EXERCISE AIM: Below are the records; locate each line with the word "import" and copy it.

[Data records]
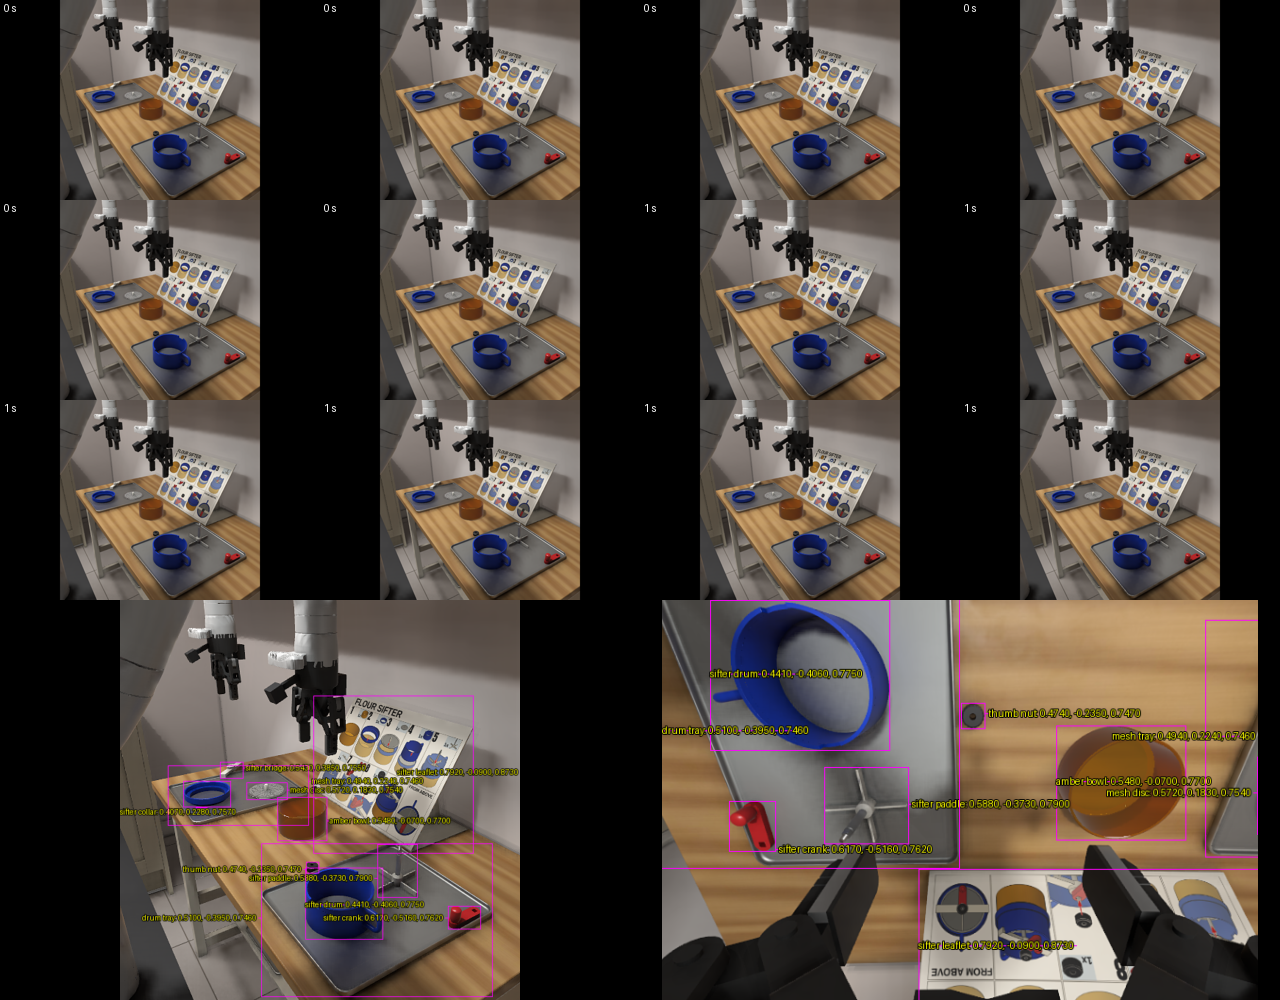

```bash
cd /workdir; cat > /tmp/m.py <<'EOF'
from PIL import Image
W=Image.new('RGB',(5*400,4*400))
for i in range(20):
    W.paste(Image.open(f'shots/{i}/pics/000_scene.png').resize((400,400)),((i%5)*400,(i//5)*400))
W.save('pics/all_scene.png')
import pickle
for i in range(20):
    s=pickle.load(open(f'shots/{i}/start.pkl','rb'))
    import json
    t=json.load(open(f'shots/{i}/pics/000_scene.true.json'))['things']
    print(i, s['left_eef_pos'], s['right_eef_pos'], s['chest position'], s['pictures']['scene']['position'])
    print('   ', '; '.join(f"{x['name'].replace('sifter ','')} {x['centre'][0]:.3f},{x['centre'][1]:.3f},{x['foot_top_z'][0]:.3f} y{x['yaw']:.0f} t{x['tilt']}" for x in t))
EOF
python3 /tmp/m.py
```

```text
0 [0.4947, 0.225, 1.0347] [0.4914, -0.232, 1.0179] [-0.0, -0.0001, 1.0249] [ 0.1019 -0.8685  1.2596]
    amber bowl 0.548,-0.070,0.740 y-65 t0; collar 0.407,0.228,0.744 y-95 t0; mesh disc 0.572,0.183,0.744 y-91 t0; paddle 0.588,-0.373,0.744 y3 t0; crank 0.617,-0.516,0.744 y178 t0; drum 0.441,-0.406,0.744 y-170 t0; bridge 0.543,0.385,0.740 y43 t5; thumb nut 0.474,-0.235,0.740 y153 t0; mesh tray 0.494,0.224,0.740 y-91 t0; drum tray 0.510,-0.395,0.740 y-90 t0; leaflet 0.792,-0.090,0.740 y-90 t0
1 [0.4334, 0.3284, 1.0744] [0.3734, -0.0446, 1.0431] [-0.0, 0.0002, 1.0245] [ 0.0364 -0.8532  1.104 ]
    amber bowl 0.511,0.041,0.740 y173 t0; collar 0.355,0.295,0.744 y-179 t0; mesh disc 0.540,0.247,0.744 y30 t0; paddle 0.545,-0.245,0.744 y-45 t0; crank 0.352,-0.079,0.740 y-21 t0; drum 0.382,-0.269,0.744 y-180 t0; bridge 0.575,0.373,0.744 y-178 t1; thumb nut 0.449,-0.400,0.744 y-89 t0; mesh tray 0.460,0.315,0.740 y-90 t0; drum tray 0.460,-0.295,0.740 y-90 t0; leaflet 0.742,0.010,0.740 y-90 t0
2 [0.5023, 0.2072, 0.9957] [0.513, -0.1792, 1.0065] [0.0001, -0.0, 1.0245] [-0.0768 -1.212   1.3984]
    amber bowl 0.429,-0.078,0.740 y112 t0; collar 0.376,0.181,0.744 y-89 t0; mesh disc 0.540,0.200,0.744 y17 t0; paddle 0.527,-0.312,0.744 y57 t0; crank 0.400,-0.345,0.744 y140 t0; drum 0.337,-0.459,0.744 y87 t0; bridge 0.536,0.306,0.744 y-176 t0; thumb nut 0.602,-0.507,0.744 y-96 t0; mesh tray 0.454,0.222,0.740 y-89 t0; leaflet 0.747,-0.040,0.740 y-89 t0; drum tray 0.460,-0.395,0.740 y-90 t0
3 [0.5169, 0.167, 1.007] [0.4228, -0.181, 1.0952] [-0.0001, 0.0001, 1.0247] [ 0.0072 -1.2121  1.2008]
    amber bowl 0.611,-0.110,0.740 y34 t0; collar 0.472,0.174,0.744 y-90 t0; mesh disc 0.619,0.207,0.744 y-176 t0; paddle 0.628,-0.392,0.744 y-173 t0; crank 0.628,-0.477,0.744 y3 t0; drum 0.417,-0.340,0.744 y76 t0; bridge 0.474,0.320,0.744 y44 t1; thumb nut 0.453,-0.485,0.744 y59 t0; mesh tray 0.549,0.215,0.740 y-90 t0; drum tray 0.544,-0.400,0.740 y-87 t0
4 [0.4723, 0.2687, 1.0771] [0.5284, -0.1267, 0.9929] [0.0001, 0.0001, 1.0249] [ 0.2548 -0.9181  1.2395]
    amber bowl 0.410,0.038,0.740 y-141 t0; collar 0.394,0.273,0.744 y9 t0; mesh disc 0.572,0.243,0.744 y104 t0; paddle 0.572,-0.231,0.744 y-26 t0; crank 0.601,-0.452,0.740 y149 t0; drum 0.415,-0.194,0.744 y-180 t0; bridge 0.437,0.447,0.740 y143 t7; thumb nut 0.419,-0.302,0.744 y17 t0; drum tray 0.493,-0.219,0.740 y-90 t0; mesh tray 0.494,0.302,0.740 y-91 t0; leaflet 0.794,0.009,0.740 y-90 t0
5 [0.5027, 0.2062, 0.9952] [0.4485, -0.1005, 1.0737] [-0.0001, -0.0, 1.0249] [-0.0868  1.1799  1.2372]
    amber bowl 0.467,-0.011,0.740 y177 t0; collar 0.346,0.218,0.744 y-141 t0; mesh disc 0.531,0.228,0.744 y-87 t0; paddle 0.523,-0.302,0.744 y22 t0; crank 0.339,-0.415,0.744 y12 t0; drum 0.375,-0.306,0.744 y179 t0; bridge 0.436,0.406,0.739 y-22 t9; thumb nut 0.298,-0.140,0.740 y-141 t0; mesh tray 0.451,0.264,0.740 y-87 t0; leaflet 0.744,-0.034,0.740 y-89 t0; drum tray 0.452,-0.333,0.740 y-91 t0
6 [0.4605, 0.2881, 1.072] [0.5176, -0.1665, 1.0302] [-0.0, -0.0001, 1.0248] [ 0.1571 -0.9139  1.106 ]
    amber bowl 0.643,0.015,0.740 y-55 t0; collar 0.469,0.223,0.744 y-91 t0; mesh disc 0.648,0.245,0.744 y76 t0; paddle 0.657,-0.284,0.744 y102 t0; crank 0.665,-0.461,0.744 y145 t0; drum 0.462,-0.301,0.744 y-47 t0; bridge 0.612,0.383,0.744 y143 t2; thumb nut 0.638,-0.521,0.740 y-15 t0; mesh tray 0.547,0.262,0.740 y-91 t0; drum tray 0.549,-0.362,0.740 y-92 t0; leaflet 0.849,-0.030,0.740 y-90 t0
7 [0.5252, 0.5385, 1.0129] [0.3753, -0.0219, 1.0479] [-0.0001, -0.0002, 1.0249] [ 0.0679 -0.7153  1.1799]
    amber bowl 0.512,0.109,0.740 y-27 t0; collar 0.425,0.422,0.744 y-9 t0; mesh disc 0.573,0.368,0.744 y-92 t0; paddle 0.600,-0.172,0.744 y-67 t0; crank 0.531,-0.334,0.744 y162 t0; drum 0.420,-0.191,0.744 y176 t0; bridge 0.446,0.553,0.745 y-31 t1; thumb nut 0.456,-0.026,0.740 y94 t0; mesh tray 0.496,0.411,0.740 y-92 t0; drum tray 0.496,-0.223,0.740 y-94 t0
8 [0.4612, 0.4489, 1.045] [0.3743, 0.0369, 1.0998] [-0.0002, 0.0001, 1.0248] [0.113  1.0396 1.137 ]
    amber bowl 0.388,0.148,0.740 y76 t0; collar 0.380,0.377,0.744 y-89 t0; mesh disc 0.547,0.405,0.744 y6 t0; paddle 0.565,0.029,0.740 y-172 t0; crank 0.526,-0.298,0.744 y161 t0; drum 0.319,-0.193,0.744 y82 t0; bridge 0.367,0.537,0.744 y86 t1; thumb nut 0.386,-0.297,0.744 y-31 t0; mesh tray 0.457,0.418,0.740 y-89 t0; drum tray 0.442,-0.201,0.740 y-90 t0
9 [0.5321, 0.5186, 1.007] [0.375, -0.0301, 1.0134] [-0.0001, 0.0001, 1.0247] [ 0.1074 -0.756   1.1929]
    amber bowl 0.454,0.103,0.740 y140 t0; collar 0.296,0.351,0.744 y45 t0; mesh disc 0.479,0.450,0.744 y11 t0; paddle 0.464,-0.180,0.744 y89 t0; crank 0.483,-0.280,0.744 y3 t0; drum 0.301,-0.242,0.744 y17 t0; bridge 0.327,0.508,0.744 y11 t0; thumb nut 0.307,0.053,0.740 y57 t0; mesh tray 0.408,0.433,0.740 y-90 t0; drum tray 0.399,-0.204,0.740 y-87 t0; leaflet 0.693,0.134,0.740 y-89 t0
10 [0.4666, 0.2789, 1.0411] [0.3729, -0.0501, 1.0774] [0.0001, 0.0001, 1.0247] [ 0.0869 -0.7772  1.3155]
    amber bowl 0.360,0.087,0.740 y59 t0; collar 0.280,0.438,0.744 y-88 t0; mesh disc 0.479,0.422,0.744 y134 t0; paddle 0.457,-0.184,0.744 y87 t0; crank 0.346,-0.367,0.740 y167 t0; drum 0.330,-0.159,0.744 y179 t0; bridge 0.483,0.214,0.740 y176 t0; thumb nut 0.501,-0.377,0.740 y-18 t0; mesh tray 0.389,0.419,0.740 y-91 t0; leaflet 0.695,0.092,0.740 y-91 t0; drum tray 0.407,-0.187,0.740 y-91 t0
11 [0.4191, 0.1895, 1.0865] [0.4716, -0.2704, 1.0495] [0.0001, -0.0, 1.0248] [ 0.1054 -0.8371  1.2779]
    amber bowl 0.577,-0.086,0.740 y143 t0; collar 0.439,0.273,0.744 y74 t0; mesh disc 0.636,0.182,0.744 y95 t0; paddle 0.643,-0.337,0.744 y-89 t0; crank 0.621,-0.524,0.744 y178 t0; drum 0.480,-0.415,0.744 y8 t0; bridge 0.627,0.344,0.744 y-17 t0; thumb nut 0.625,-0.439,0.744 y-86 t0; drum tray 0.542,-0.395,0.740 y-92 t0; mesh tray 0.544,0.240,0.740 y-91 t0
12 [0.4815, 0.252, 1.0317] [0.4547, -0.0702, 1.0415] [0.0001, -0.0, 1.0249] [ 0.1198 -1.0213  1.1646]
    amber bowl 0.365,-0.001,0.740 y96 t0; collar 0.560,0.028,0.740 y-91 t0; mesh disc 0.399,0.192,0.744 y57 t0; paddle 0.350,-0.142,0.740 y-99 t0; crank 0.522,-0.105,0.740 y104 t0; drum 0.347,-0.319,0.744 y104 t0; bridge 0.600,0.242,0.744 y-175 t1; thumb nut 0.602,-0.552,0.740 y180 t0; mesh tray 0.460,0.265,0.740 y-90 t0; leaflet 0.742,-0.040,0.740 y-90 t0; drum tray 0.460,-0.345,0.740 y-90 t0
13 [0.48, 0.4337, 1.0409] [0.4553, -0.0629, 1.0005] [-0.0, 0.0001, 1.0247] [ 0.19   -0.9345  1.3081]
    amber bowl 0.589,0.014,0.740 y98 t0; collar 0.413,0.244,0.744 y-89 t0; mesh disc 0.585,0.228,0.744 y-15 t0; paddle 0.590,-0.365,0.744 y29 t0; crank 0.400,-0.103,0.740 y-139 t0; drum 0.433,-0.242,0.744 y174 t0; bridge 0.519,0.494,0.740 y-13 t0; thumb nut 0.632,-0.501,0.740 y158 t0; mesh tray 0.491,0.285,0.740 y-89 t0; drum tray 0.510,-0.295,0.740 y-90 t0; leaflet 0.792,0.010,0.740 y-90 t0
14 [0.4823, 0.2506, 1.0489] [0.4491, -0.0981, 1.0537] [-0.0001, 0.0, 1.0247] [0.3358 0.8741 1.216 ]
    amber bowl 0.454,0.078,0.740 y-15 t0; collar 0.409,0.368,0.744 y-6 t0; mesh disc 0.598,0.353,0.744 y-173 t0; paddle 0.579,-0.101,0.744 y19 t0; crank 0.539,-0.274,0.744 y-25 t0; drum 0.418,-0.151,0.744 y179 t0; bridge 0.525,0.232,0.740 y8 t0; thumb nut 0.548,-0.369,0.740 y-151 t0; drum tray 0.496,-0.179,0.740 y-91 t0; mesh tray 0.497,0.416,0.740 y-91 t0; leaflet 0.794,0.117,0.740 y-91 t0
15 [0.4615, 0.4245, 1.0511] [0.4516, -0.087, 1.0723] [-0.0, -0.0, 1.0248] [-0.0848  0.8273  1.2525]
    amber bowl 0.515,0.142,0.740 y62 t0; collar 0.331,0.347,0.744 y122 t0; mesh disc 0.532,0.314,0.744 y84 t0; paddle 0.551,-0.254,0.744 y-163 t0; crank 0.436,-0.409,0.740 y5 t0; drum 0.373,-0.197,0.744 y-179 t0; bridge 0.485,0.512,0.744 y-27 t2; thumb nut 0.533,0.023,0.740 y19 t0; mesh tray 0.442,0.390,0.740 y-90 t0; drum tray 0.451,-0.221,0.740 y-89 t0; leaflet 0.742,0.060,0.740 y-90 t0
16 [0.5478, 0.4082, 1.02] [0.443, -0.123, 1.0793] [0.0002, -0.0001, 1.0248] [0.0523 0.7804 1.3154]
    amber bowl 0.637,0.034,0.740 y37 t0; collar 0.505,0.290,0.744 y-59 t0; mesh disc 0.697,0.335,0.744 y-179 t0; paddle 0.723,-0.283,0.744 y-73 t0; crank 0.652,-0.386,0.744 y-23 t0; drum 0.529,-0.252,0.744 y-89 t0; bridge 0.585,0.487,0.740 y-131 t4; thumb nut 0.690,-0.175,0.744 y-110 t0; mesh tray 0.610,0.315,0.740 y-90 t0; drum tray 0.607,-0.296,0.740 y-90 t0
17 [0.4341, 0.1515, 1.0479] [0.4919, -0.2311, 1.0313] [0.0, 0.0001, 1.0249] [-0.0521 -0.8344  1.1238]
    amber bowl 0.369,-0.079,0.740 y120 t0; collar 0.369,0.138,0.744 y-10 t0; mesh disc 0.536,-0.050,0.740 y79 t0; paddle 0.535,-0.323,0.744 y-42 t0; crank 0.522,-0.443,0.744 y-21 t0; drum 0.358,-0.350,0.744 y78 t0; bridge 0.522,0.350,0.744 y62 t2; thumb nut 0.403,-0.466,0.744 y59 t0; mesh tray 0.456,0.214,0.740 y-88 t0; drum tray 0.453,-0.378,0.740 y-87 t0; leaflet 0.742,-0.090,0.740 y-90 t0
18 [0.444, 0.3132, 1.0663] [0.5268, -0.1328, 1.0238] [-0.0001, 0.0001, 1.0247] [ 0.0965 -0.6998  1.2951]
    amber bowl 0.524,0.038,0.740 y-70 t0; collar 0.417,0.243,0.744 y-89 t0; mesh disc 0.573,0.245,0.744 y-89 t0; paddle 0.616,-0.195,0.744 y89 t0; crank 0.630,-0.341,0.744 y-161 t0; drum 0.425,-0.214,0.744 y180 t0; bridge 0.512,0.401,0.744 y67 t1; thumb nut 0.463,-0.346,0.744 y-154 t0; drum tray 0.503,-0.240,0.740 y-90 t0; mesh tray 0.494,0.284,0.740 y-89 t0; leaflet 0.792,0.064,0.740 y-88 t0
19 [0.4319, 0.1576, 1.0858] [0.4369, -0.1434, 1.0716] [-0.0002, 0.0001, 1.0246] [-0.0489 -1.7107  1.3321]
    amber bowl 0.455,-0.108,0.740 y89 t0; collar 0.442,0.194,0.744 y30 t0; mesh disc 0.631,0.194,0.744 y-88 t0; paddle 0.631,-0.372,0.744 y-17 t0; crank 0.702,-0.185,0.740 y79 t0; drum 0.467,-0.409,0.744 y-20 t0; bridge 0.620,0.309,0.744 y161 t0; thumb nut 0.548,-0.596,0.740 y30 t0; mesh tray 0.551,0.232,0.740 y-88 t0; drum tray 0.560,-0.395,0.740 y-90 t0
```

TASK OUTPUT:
from PIL import Image
import pickle
    import json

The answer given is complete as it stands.